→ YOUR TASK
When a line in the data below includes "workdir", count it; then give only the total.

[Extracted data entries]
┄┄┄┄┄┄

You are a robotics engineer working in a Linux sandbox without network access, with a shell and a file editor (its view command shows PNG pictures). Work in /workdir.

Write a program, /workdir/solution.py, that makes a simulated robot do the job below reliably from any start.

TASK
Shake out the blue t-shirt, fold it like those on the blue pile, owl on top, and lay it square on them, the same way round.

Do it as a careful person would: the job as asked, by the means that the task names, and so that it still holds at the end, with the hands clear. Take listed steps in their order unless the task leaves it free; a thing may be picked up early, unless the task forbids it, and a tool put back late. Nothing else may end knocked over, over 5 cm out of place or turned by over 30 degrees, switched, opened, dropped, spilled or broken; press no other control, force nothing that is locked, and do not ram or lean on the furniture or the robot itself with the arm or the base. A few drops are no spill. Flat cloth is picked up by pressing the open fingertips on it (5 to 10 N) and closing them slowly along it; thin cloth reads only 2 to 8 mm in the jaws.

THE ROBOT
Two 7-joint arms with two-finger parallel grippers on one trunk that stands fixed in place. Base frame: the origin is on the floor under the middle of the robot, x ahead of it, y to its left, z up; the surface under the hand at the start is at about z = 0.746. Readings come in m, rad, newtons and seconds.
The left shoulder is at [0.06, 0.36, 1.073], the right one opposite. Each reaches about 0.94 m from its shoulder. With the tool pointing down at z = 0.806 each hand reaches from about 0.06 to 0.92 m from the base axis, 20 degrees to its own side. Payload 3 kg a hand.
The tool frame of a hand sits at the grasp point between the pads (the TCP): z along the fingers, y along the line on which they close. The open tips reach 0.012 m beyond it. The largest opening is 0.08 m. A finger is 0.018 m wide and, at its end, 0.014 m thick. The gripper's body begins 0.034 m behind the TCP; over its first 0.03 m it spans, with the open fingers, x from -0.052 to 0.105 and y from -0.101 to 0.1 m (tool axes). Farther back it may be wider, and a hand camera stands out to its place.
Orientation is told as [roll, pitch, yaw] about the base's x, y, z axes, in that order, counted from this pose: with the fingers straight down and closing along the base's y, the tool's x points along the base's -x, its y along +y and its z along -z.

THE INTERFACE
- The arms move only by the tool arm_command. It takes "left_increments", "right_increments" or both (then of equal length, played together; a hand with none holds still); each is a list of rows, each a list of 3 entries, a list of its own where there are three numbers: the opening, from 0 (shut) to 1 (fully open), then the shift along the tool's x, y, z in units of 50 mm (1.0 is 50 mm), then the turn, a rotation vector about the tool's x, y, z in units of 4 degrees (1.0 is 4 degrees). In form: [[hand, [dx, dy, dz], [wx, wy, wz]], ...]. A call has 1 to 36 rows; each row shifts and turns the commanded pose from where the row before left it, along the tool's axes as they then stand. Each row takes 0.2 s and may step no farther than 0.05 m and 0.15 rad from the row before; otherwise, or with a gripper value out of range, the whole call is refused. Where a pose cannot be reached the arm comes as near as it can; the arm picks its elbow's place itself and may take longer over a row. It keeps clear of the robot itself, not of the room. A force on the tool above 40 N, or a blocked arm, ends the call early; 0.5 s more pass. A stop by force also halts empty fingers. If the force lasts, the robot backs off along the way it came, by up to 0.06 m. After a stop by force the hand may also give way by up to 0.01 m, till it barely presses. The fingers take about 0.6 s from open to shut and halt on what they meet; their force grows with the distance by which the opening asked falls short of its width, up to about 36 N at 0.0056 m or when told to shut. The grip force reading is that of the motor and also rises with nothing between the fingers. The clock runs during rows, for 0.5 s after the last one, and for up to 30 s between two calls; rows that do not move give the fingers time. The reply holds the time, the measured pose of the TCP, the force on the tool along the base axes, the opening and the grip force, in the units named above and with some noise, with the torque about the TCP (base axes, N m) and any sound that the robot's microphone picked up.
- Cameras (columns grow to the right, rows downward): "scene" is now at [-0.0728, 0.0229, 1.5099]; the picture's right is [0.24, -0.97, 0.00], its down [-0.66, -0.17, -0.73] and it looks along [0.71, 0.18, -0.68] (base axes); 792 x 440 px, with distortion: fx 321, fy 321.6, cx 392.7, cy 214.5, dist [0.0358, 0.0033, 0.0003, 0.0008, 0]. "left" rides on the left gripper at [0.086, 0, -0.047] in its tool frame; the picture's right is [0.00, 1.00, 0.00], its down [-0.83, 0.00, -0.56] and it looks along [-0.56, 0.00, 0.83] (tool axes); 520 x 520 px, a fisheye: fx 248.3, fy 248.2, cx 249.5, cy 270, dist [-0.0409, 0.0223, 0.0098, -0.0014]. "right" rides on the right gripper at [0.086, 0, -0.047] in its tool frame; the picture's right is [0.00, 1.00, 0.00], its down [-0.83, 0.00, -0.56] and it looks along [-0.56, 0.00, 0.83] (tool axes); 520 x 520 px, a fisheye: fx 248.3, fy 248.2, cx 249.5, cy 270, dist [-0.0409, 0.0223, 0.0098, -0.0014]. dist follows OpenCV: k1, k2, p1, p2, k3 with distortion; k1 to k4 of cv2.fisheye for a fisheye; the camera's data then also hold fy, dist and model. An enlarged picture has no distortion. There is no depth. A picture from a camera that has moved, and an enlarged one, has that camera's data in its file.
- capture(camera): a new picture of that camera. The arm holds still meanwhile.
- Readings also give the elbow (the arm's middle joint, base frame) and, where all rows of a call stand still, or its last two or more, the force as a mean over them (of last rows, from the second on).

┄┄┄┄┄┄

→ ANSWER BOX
2